AS027 » Artificial Neural Network based EMG recognition for gesture communication
It is estimated that over 466 million people suffer from a hearing disease, which can cause partial or total hearing loss. The main impact of hearing loss on individuals, is on the ability to communicate with others. In developing countries, most children with hearing loss, do not have access to education.
Over the last decade, there have been a great improvement on artificial neural networks, which allows developing sophisticated systems for pattern recognition, and classification of data from different types and sources. Our proposal is the implementation of a wearable embedded system of pattern recognition and classification, focused on sign language, using the DE10-nano. This project is focused on improving deaf individuals’ communication with those who do not know sign language.
Machine learning algorithms are divided into two subclasses; supervised learning and unsupervised learning. The use of supervised learning algorithms require a large data base of input features and output labels, to adjust and optimize the parameters of the neural network, this process is known as training. A set of 8 electrodes around the arm are used in order to obtain the necessary data. It is also contemplated the use of accelerometer and gyroscope for more complex gesture which involve not only muscular activation but upper limbs movement.
There are several ways to characterize EMG signals, wrong feature selection can lead to poor performance of the neural network. Root mean square voltage is the only feature used to train our neural network, it has shown to be the most representative feature for this application.
Once the Neural Network is trained it is ready to perform real time inferences, of single letter input or whole complex gesture that represent words or actions. For single letter inputs the user has the option to concatenate several letters to form a word.
The American sign language is composed by many signs that involve upper limb movement, it also includes signs to communicate single letters in order to create words that are unique like names, or just acronyms. For both types of signs, different designs are proposed.
Accelerometer based classification
For signs that involve upper limb movement, the best way to capture and represent them is using the adxl345 digital accelerometer. The three-axis information its use by the system to identify which sign is the user performing.
EMG based classification
For single letters, the user perform pattern using his hands, these gestures are best represented by EMG signals, the electrical activity of the forearm is by the system to determine which pattern is the user doing to communicate a single letter, and then present as an image.
Machine Learning Algorithm
Machine learning algorithm are used every time there is the need to generalize inputs of the same characteristics and classify each of them whit the most accuracy possible. The algorithm chose for this design is the feed forward neural network, as it is the best suited for pattern recognition and classification.
To create the neural network on the cyclone v FPGA, the same topology of the nprtool from the neural network toolbox of MATLAB was followed.
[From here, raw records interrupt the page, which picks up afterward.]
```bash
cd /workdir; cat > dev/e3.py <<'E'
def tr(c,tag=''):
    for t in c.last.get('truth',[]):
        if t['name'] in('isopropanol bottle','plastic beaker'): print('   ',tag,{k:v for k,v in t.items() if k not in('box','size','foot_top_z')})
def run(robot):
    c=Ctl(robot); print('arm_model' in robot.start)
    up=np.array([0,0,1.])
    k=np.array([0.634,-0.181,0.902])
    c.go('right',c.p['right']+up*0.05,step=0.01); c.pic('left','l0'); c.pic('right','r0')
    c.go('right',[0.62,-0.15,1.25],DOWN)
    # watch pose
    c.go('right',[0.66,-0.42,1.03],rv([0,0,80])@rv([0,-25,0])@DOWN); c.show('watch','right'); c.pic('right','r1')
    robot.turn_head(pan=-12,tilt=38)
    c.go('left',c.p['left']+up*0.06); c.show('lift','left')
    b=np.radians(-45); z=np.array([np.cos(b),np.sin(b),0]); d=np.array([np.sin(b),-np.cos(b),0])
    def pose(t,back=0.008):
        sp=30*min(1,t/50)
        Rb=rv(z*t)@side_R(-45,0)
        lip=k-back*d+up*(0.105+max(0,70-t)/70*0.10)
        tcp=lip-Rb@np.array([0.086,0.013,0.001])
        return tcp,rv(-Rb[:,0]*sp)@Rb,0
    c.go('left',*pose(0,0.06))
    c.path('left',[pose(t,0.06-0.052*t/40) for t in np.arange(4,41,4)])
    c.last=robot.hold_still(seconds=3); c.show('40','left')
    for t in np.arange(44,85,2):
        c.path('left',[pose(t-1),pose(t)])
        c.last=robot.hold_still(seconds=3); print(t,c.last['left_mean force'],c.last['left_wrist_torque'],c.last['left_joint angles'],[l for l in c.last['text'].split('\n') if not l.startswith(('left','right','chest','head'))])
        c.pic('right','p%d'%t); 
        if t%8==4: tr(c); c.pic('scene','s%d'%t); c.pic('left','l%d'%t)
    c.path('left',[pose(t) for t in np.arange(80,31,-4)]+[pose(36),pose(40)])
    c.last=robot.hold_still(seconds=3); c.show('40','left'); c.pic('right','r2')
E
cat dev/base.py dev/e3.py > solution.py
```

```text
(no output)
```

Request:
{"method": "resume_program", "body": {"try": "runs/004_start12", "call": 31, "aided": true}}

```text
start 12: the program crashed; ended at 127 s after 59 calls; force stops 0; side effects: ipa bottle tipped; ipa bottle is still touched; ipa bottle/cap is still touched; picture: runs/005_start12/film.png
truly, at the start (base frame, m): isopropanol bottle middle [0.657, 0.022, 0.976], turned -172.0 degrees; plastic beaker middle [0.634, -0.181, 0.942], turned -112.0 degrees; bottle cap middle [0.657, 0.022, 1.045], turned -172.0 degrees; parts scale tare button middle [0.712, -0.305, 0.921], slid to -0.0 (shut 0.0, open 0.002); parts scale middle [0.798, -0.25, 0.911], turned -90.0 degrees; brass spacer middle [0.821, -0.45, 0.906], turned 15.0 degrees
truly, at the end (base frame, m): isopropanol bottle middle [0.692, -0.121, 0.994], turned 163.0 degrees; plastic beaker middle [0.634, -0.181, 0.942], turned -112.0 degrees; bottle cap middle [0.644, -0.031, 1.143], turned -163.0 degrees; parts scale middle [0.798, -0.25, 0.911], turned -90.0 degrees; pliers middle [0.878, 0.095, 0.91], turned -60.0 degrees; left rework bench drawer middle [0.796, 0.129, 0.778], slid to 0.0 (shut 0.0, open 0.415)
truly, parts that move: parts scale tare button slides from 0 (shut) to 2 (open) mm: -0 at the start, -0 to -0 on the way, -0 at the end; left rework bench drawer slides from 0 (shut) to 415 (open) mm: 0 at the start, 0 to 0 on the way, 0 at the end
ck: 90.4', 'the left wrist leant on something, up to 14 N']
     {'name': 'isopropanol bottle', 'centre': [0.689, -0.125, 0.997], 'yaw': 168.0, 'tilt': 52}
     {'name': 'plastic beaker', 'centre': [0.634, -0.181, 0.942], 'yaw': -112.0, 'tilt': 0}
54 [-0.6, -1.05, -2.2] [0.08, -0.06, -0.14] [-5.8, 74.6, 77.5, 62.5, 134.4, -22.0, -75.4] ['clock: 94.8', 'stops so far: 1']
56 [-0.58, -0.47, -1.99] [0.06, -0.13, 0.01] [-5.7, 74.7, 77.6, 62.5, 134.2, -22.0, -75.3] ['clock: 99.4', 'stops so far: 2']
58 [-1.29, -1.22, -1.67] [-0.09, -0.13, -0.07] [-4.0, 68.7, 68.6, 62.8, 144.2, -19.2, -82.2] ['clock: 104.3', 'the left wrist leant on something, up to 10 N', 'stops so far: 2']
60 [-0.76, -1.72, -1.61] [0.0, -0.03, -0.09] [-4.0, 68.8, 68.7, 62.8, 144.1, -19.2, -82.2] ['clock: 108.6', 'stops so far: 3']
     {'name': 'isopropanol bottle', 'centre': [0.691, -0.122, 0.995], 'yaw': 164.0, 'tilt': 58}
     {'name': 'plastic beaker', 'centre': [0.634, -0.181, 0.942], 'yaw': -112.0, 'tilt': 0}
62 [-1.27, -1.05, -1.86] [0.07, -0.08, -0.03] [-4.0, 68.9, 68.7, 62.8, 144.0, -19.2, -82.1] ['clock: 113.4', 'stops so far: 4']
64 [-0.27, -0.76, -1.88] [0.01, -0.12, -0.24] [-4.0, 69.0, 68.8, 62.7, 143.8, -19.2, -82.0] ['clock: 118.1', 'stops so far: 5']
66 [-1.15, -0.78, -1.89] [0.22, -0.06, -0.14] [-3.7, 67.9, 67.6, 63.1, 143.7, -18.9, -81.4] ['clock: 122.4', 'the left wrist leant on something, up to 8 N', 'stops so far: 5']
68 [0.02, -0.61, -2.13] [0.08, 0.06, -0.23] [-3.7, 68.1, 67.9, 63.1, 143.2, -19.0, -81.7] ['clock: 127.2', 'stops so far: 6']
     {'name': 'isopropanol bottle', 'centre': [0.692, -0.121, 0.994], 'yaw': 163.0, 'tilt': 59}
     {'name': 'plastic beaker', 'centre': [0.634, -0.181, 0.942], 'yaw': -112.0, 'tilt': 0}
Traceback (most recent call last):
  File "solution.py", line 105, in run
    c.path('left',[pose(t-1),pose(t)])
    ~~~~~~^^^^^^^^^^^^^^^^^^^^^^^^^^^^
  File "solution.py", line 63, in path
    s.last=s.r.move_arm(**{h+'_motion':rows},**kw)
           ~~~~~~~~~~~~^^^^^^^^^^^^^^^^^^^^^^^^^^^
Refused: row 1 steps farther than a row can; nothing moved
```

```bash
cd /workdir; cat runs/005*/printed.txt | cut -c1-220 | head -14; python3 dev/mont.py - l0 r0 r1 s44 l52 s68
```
The training load is carried by a host computer, once all parameters are tune and the classification model is completely optimized, these parameters are exported and included in the FPGA Neural Network model, so it is ready to classify and performance inference on the edge.
The feed forward neural network receives an input of several features, these features most be selected to represent a sample, in a single value. Wrong feature selection can lead to poor classification accuracy. The neural network model working with EMG uses the root mean square voltage to characterize every signal on each electrode, also the placement of every electrode is a feature itself.
Several features were used to design the neural network model to work with the adxl345 accelerometer, each feature was tested individually, and collectively. It was found that the combination of all the features proposed gave the most precise model. The features used are mean value, variance, maximum and minimum value of each axis. Therefore the Neural Network input is made of 12 values that represent one sample.
Three axis accelerometer Neural Network
To train the model a dataset of five basic words was made, and for each word 200 samples were taken, every sample was made of 4000 values of the x, y, and z axis during a 2.66 seconds time period. All samples were characterized and the final product was a matrix of input features, and another matrix for the output labels, both matrix were used to train the model, and test how many neurons on the hidden layer were needed to get the best possible accuracy.
With 9 neurons on the hidden layer an accuracy of a 100% on the dataset classification was achieve.
Every time the nn_adxl program is executed, and the user makes a sing, the systems gives back an array and each value represent how certain the system is that the sign just capture is Hello, Deaf, Me, You, or Sign respectively.
The EMG Neural Network model still on development
The DE10-NANO development kit provides with lots of resources to the designer, build around the cyclone v soc FPGA, we took advantage of the analog to digital capabilities, and the adxl345 three axis accelerometer to create an embedded system that combines both software and custom hardware.